Nvidia (NVDA.O) jumped
4% after the graphics chipmaker gave a weaker-than-expected quarterly forecast
that many investors viewed as signaling the worst of a sales downturn may be
over. That drove a rally in the Philadelphia semiconductor index (.SOX). read more Apple (AAPL.O) and Microsoft rose more than 1%,
while Amazon (AMZN.O) and Google-owner Alphabet (GOOGL.O) added more than 2%, with all four
companies making substantial contributions to the Nasdaq's increase. All 11 S&P 500 sector indexes rose, led
by materials (.SPLRCM), up 2.26%, followed by a 2.06% gain in
communication services (.SPLRCL).
Data earlier in the day showed the U.S. economy contracted less than
initially thought in the second quarter, dispelling some fears that a
recession was underway. read more Traders
see a slightly greater likelihood of a third 75-basis-point interest hike from
the Fed at its policy meeting next month, compared with a 50-basis-point
increase. FEDWATCH Fed officials on Thursday were
noncommittal about the size of the interest rate increase they plan to
approve at their Sept. 20-21 meeting, but they continued hammering the point
that rates will rise and
stay high until such high rates of inflation have been squeezed from the
economy. read more
Electric-vehicle maker Tesla Inc (TSLA.O) slid 0.35% after a 3-for-1 stock
split came into effect. read more
The S&P 500 climbed 1.41% to end
the session at 4,199.12 points. The
Nasdaq gained 1.67% to 12,639.27 points, while the Dow Jones Industrial Average
rose 0.98% to 33,291.78 points. Following Thursday's rally, the S&P 500 remains down about
12% in 2022, while the Nasdaq is down about 19%.

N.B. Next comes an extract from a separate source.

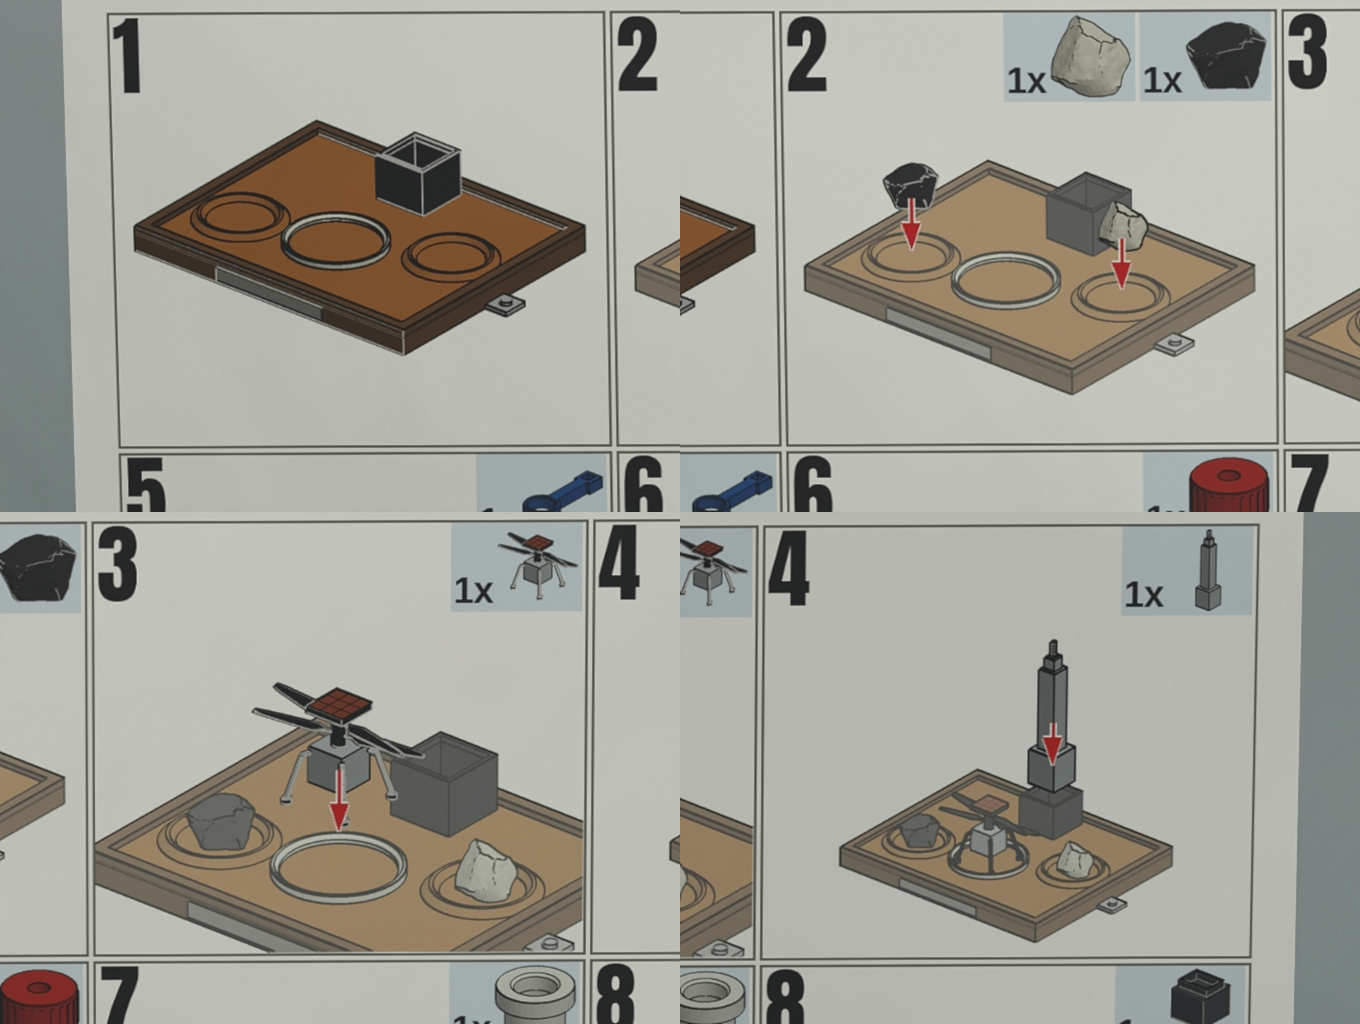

Citigroup Inc climbed 2.1% after saying
it plans to close its consumer and commercial banking businesses in Russia
starting this quarter. read more Salesforce
Inc (CRM.N) fell 3.4% after it cut its annual
forecasts over "measured" spending from clients and a hit from a
stronger dollar. read more
Additional chipmakers rallying on
Thursday included Advanced Micro Devices (AMD.O), up 4.8%, and Broadcom (AVGO.O), which gained 3.6%.
Advancing issues outnumbered falling
ones within the S&P 500 (.AD.SPX) by a 13.4-to-one ratio. The S&P 500 posted 4 new highs and 29 new
lows; the Nasdaq recorded 54 new highs and 70 new lows.
Volume on U.S. exchanges was relatively
light, with 9.3 billion
shares traded, compared to an average of 10.8 billion shares over the previous
20 sessions.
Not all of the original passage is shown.